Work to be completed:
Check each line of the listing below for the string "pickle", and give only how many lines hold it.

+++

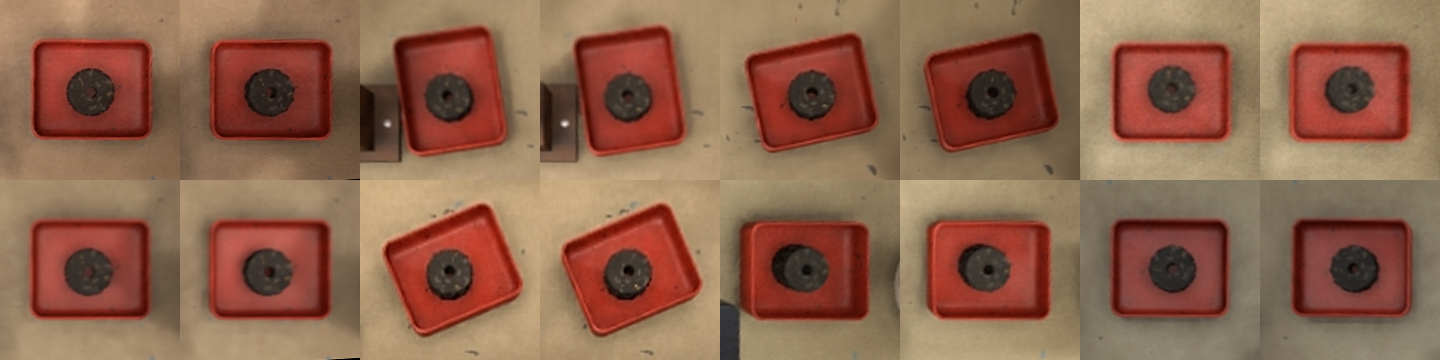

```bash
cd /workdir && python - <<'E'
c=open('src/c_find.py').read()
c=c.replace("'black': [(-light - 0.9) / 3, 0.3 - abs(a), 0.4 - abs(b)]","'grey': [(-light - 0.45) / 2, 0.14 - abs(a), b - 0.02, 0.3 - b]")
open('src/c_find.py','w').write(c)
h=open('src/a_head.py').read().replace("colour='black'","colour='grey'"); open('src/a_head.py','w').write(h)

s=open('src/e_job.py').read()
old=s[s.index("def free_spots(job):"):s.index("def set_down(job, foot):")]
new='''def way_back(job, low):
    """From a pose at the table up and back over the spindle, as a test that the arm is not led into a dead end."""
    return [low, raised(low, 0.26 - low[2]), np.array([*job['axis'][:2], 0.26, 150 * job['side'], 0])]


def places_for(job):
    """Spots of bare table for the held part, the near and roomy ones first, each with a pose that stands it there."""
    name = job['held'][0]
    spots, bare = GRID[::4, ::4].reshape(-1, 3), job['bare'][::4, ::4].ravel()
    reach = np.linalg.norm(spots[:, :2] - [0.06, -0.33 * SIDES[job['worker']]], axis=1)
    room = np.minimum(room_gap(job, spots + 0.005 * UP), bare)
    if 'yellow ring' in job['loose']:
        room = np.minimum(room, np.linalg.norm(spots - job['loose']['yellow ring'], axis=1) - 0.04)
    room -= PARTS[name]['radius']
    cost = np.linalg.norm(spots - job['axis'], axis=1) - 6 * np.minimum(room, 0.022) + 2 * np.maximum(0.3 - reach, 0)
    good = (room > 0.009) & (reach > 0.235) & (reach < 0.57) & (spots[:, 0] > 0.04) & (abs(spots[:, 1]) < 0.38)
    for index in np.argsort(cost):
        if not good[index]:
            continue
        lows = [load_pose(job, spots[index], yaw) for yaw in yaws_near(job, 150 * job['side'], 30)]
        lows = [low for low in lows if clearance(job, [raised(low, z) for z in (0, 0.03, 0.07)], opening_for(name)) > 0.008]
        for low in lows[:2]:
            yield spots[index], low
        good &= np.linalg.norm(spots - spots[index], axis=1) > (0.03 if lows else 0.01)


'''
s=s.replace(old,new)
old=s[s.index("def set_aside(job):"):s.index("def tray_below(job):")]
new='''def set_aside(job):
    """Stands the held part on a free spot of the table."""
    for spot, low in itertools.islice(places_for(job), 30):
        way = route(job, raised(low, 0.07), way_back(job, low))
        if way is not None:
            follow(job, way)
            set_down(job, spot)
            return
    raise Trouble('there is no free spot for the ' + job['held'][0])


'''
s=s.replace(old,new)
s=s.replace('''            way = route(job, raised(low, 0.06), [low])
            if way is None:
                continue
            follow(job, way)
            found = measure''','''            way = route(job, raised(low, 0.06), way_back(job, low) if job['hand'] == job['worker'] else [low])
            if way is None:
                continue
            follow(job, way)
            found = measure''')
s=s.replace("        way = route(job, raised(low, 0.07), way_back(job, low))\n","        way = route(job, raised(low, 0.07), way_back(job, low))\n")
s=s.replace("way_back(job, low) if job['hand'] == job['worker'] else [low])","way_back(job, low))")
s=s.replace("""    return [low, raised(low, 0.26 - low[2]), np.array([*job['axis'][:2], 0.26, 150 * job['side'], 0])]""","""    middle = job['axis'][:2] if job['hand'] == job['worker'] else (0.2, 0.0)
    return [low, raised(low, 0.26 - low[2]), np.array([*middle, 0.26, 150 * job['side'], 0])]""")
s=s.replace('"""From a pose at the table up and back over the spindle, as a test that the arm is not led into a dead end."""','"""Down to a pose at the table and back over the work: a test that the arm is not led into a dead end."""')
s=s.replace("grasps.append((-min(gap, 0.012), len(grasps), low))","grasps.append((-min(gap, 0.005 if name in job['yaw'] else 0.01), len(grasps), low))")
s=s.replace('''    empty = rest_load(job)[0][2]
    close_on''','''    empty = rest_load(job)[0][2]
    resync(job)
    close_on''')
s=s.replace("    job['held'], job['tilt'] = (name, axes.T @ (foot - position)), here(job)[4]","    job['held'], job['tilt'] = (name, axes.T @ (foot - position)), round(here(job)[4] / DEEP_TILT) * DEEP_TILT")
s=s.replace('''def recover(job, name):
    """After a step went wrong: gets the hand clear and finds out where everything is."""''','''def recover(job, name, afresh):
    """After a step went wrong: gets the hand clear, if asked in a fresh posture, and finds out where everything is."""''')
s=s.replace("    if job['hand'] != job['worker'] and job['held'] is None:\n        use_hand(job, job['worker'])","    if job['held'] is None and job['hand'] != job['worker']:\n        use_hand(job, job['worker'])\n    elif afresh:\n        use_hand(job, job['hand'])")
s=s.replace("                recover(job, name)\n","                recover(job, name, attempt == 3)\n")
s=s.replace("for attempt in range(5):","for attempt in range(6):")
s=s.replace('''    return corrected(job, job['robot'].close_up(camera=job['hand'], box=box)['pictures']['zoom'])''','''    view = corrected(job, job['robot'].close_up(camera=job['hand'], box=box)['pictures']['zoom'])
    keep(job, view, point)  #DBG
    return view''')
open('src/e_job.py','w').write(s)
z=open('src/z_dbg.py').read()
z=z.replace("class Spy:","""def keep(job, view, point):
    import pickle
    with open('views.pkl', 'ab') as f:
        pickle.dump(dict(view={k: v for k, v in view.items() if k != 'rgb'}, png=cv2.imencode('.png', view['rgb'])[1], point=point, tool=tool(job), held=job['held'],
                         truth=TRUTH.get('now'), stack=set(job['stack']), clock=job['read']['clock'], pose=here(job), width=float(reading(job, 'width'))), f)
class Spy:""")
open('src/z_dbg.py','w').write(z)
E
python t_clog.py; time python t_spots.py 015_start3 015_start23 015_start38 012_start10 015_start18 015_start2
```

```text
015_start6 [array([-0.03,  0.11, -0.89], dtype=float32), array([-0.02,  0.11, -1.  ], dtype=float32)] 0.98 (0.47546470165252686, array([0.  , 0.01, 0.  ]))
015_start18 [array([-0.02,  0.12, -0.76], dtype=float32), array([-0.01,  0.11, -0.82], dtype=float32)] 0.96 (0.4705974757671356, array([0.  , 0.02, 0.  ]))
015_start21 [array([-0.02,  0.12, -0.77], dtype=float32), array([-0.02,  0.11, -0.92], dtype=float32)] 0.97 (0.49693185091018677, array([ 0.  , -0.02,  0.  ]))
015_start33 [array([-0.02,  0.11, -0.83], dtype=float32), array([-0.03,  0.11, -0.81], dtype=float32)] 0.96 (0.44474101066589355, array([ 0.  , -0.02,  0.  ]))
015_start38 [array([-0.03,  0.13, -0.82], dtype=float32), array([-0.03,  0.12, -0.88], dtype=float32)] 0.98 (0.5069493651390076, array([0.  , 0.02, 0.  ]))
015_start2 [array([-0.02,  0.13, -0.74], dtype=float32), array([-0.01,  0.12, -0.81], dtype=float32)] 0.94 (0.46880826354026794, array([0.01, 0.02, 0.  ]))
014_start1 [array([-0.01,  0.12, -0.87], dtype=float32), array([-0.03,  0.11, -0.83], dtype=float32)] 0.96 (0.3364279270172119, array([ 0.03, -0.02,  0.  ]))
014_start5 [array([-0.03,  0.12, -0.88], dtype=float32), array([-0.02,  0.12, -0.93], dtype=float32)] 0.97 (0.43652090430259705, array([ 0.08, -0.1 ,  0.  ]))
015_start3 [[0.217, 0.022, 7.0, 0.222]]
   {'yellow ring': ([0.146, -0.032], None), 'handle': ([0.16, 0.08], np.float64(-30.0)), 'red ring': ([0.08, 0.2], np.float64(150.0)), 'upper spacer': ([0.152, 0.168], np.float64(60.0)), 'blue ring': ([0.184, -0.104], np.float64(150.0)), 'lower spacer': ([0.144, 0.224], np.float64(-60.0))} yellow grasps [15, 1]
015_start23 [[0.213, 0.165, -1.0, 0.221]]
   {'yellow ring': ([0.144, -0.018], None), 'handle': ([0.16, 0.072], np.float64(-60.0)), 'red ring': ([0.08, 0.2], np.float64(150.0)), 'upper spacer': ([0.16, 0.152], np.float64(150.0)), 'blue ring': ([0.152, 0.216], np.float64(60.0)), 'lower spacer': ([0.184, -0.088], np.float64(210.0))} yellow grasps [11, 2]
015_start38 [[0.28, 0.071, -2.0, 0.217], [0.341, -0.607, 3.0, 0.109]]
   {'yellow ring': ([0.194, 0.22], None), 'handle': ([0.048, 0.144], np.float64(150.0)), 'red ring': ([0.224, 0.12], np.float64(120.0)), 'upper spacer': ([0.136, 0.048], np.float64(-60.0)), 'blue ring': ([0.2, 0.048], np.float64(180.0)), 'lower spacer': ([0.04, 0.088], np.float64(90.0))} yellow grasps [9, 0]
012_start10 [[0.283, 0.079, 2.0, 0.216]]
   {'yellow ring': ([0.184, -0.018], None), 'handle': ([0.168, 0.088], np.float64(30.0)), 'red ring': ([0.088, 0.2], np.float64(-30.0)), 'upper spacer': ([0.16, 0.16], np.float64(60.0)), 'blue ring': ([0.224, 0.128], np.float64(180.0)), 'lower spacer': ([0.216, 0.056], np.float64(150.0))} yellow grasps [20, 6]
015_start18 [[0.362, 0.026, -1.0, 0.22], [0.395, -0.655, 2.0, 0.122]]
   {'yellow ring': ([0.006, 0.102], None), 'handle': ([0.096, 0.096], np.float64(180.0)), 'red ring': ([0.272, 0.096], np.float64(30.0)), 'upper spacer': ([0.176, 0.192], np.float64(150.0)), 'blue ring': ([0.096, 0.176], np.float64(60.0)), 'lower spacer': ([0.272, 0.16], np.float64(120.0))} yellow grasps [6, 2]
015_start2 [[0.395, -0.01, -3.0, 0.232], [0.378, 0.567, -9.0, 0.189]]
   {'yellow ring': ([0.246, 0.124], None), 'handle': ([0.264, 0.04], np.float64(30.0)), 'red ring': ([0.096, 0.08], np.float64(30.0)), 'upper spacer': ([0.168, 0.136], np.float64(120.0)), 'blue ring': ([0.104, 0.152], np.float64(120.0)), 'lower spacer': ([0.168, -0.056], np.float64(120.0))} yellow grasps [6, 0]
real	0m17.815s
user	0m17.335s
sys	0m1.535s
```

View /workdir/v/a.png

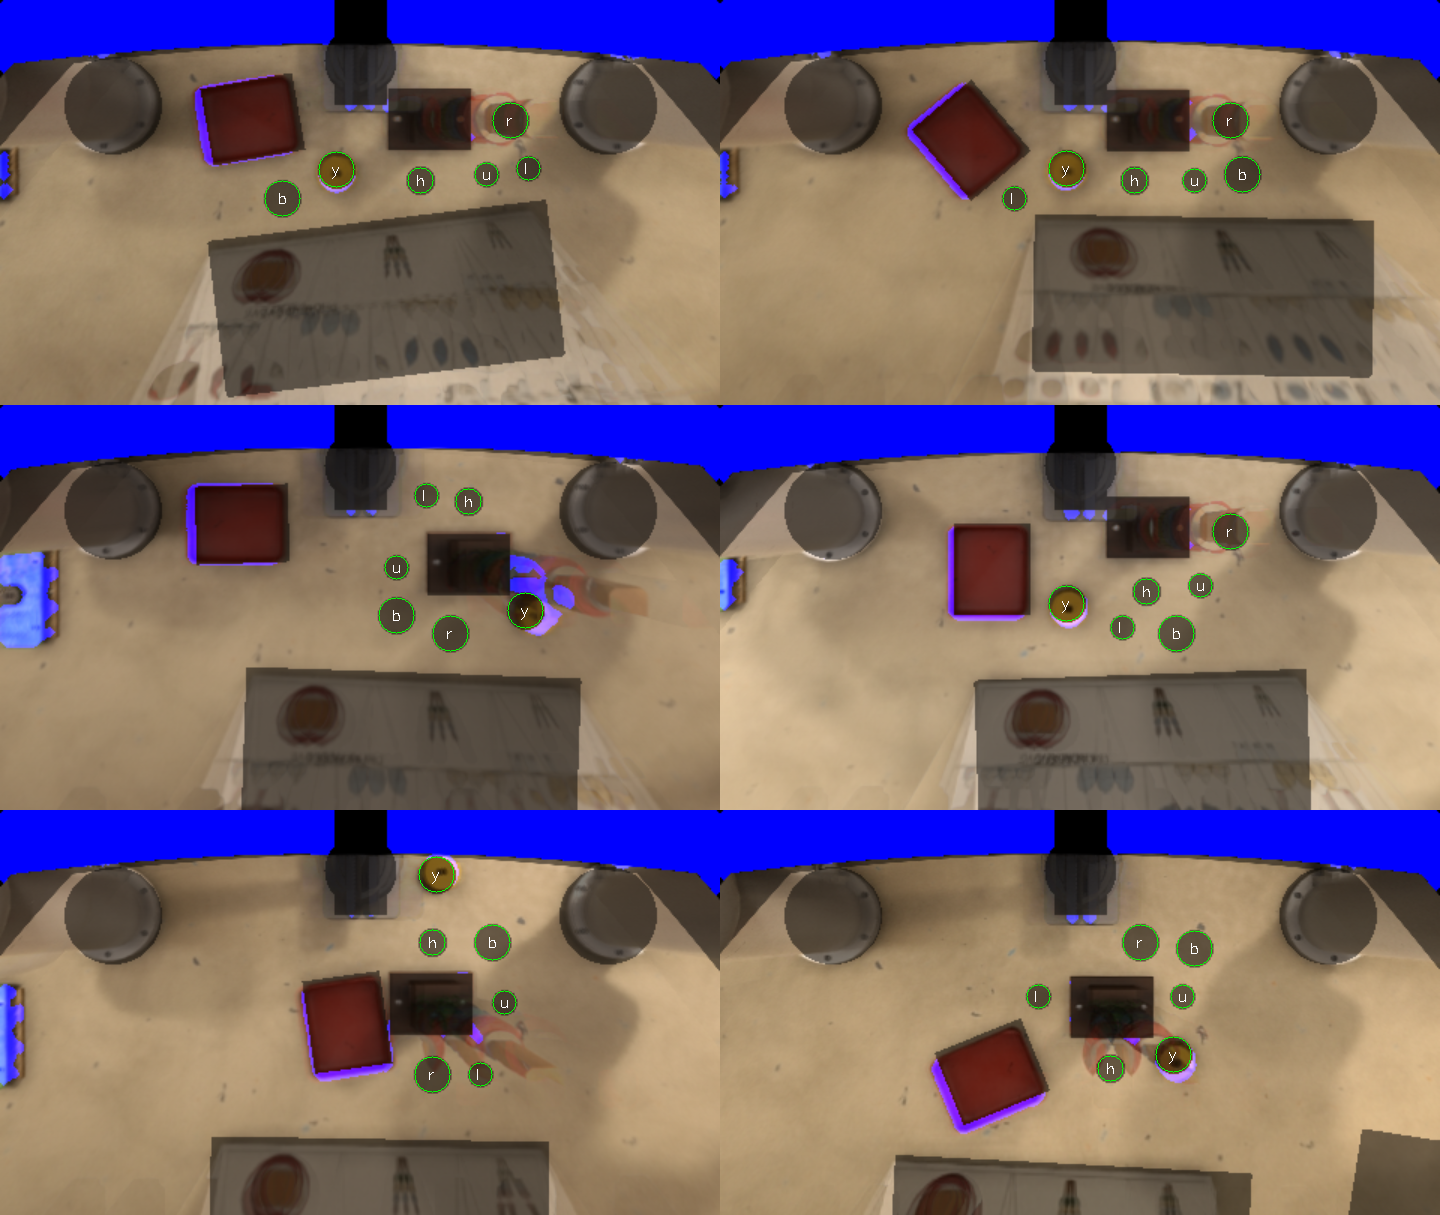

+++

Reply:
2